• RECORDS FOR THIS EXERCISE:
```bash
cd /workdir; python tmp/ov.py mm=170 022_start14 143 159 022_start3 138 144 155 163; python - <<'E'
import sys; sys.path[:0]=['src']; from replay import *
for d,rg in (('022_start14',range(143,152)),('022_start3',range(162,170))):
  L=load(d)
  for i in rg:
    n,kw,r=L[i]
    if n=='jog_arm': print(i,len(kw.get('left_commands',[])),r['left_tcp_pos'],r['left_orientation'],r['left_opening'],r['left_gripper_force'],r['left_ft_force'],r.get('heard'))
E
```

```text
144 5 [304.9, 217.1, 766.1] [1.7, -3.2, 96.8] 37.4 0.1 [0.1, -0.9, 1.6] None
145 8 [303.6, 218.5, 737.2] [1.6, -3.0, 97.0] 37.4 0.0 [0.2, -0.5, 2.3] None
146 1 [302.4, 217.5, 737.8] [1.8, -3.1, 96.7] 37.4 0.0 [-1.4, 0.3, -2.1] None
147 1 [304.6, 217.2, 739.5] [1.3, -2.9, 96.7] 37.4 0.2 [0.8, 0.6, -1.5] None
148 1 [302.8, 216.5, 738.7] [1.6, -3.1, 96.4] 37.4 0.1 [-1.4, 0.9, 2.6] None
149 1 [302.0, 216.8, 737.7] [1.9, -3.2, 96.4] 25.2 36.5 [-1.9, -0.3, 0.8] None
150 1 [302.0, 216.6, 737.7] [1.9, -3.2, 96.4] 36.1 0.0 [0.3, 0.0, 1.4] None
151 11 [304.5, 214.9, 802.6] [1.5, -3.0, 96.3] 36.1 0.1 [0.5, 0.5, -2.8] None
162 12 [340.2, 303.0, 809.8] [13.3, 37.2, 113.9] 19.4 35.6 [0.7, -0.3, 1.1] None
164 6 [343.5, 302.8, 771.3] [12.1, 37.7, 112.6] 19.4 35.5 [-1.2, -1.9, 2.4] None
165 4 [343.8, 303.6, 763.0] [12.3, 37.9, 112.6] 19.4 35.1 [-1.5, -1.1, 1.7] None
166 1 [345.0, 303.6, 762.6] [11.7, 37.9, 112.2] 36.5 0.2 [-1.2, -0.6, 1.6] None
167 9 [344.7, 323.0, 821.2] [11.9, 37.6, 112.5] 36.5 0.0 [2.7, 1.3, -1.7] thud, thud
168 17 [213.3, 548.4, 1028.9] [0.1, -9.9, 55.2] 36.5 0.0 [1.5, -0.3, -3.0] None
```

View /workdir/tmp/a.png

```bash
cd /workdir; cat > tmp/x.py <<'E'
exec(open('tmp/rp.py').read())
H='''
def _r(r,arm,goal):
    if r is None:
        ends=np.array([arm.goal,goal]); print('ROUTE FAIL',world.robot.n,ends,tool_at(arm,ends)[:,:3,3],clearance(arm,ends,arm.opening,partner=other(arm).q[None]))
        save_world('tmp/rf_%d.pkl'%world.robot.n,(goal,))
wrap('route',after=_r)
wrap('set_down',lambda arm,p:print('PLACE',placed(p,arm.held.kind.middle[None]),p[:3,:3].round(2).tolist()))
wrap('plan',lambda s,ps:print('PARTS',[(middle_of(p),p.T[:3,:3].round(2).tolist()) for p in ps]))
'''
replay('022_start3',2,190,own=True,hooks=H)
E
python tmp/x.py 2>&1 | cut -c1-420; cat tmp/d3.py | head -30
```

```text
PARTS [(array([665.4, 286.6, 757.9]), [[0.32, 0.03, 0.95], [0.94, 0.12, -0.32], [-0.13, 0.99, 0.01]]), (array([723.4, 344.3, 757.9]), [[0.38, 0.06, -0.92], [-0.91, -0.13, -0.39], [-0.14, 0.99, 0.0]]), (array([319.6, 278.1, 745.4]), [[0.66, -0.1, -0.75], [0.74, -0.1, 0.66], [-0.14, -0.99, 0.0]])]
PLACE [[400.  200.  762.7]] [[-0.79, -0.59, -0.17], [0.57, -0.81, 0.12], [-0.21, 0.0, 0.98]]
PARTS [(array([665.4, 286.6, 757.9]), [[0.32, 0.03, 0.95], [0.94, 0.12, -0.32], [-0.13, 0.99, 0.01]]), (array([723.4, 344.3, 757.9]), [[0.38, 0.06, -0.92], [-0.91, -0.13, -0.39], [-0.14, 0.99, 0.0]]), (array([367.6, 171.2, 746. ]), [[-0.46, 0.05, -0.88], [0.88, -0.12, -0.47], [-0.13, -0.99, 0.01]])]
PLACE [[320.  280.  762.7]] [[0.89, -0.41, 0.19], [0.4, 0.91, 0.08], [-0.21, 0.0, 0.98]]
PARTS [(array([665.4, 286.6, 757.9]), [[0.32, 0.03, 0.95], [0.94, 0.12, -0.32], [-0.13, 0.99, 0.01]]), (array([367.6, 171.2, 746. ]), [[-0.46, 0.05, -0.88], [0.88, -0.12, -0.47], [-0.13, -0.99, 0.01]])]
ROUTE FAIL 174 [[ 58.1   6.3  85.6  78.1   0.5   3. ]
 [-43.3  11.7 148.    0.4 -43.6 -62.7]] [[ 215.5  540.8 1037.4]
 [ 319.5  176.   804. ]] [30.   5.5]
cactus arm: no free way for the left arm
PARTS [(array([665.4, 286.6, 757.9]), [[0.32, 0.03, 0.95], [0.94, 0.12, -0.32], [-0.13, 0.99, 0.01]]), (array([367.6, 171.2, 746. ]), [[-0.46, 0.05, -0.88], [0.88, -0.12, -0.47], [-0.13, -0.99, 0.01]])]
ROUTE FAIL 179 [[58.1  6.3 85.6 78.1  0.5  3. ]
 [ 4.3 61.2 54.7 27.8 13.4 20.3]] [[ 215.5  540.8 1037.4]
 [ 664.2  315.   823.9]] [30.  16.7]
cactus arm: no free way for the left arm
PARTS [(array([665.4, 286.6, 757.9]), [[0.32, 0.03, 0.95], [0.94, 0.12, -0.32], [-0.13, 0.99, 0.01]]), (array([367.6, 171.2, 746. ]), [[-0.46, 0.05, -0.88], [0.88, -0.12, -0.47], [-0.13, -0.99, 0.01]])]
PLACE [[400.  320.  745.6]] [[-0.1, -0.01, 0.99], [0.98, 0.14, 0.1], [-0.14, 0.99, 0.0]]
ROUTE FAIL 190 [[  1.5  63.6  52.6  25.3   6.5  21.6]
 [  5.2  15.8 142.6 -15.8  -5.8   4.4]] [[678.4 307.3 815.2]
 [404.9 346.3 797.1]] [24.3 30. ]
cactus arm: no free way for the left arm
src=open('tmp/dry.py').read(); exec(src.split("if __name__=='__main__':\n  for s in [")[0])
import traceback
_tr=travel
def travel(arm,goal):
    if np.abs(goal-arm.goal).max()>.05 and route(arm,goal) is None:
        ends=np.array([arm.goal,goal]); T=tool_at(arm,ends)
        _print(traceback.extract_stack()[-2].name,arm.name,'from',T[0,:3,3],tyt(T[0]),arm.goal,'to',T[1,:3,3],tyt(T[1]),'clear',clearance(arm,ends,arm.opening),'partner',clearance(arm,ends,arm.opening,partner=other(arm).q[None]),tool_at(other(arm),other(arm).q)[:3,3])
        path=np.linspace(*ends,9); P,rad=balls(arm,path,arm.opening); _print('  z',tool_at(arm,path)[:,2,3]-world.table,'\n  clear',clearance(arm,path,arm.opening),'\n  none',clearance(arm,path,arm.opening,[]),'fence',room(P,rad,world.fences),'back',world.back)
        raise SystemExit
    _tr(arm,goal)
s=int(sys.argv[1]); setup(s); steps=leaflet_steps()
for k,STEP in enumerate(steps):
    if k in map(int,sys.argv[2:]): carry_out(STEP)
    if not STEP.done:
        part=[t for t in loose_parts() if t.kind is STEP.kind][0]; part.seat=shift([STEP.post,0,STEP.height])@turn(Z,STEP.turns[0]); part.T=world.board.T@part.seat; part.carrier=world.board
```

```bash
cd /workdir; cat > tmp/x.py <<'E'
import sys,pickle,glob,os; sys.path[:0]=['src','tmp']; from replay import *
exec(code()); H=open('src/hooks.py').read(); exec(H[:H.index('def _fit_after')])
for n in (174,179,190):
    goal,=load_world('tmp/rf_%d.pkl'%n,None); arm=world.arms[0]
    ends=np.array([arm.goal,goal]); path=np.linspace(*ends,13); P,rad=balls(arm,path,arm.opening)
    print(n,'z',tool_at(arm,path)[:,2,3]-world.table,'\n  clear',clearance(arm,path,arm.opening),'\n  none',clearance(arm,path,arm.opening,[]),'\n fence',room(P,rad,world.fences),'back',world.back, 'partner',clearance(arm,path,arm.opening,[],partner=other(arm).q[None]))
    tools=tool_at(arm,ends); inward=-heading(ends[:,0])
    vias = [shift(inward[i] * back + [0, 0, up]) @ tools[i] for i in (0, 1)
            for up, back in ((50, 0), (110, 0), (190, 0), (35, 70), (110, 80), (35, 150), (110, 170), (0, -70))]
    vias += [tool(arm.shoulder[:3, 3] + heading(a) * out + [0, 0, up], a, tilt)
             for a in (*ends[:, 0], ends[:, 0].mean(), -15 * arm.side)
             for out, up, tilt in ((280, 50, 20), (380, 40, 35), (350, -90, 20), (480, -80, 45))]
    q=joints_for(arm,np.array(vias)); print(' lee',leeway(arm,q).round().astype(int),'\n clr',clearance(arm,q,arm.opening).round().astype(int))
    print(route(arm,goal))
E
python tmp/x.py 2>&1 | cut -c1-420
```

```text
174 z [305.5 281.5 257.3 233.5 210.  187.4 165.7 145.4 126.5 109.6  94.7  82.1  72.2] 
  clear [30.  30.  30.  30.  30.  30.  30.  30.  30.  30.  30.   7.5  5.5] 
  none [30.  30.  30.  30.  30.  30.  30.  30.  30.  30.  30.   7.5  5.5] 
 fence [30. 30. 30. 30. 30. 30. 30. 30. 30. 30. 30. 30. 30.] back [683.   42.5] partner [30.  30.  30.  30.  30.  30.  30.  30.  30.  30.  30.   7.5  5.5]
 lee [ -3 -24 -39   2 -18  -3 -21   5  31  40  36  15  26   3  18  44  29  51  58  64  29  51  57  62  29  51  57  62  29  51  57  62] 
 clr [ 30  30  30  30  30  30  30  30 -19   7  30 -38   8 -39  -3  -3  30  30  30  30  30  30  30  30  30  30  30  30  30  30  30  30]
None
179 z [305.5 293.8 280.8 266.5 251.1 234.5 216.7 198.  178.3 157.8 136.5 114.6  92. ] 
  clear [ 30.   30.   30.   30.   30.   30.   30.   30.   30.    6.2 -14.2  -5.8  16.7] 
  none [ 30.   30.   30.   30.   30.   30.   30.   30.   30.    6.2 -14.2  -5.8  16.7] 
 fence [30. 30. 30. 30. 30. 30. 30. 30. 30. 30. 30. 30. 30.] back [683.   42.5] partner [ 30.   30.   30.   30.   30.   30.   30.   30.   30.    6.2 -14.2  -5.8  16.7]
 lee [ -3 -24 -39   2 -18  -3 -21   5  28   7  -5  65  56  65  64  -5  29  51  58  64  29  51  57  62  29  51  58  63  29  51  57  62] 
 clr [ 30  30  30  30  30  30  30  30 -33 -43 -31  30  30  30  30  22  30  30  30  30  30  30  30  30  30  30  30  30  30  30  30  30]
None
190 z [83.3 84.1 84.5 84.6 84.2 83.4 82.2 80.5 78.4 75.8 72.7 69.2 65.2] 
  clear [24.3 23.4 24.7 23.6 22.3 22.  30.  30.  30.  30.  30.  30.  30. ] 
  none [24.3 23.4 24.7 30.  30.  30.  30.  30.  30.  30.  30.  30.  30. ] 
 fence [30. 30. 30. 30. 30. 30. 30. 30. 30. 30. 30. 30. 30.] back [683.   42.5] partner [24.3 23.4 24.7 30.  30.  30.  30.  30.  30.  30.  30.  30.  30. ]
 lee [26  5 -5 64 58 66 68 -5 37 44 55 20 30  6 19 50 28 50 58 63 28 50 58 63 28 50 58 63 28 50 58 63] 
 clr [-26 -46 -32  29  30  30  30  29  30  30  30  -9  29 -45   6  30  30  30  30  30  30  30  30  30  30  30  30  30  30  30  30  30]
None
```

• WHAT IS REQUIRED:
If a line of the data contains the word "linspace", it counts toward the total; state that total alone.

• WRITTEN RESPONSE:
2